Road crews last summer applied chip seal to streets in the Wildflower and Mill Park Village neighborhoods. The treated roads ride rough. Rocks still come loose a year later. And residents find the surface treatment ill-suited for quiet neighborhood streets used by children on bicycles.
City staff blamed shoddy workmanship by Snohomish County and have been seeking a solution since.
Both neighborhoods will be repaved. The work is scheduled for Aug. 28 to Sept. 1 and will be done by a contractor working for Snohomish County.
“This was an opportunity to offset an unintended error and do the right thing,” Councilman Mark Bond said.
Olsen was at the July 25 meeting, but didn’t expect the decision to come.
“I was shocked — pleasantly,” she said.
Before the meeting, Bundie and her husband, Allen, handed out round pieces of wood to council members, urging city leaders to “get around to it.”
Several neighbors, as well as board members from the Mill Creek Community Association, also turned out.
An inspection of storm water pipes earlier this summer threw repaving into question.
Engineers with Perteet found 13 segments of pipe that need “immediate” repair, within one to two years. A consultant gave a presentation on the findings at the July 25 meeting.
Both pipe repairs and repaving require dry summer weather — and there is not enough time to do both this year, city staff say.
After presentations and estimates, the council asked those gathered what they preferred: To fix the road this summer, then tear up and patch portions next summer to fix the pipes?

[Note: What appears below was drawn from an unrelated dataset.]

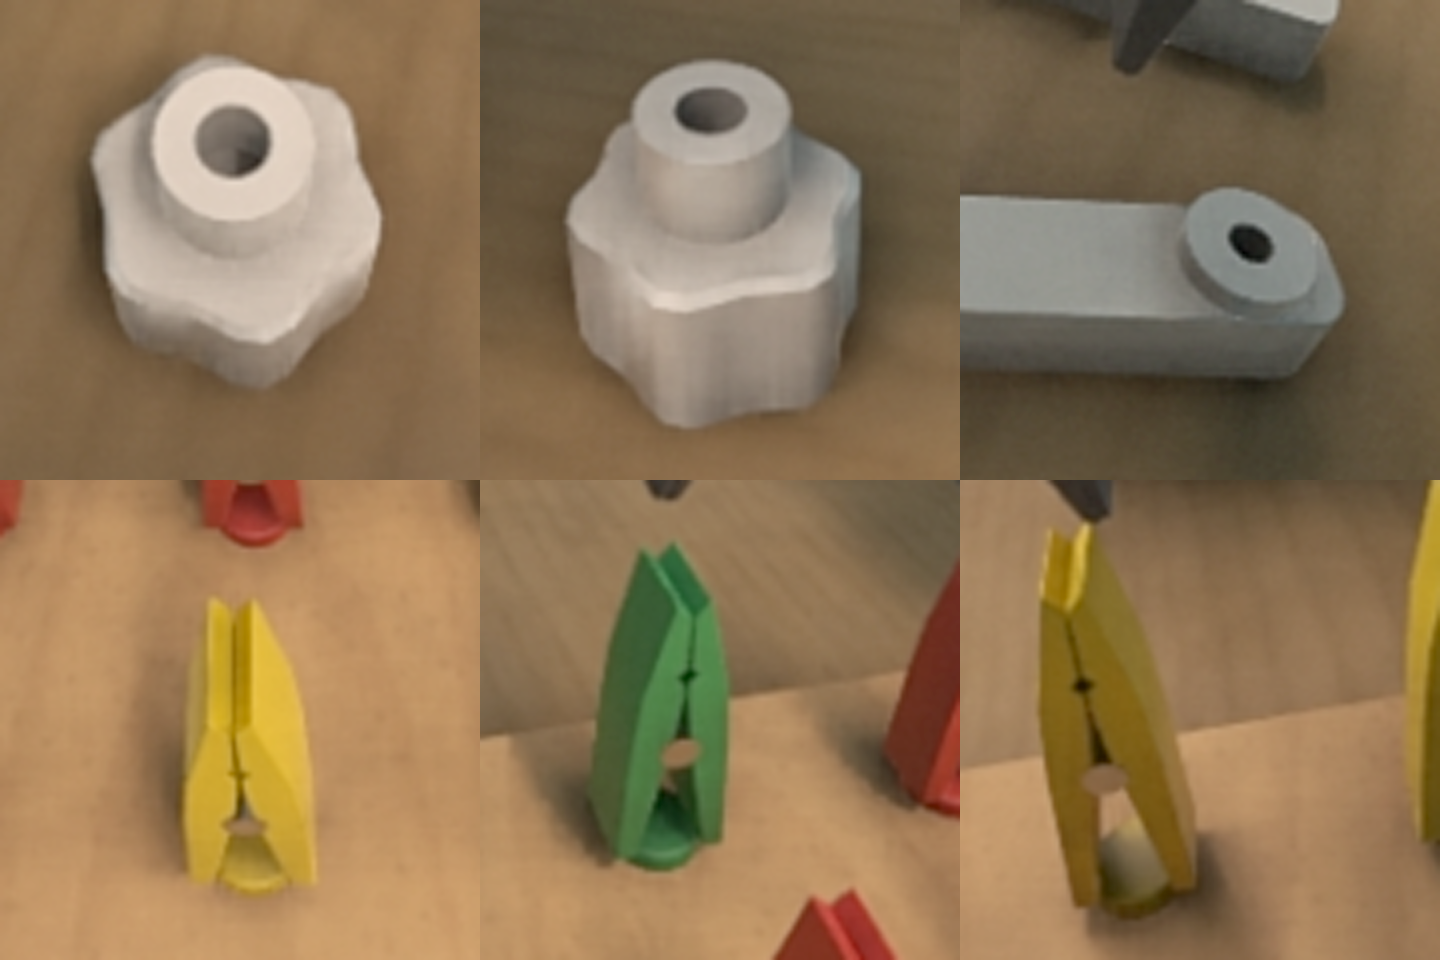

Or to fix the pipes first and put off repaving another year, as the consulting engineer recommended?
A majority called for repaving first.
After attending meeting after meeting over the past year, Bundie Olsen said she remained silent, letting others give their answers — but she was pleased with the consensus.
“We get to have our road torn up twice, but it’s going to be fixed,” she said. “It’s a real victory.”
It will cost an estimated $250,000 to repave the roads in both neighborhoods — seven times the cost of the chip-seal jobs.
Fixing the pipes is expected to cost another $230,000; details and a dates for that work will be determined later as part of an update to the city’s capital improvement plan. The city at that time also will address older chip seal jobs in other neighborhoods, including Heatherwood West, which also require pipe repairs.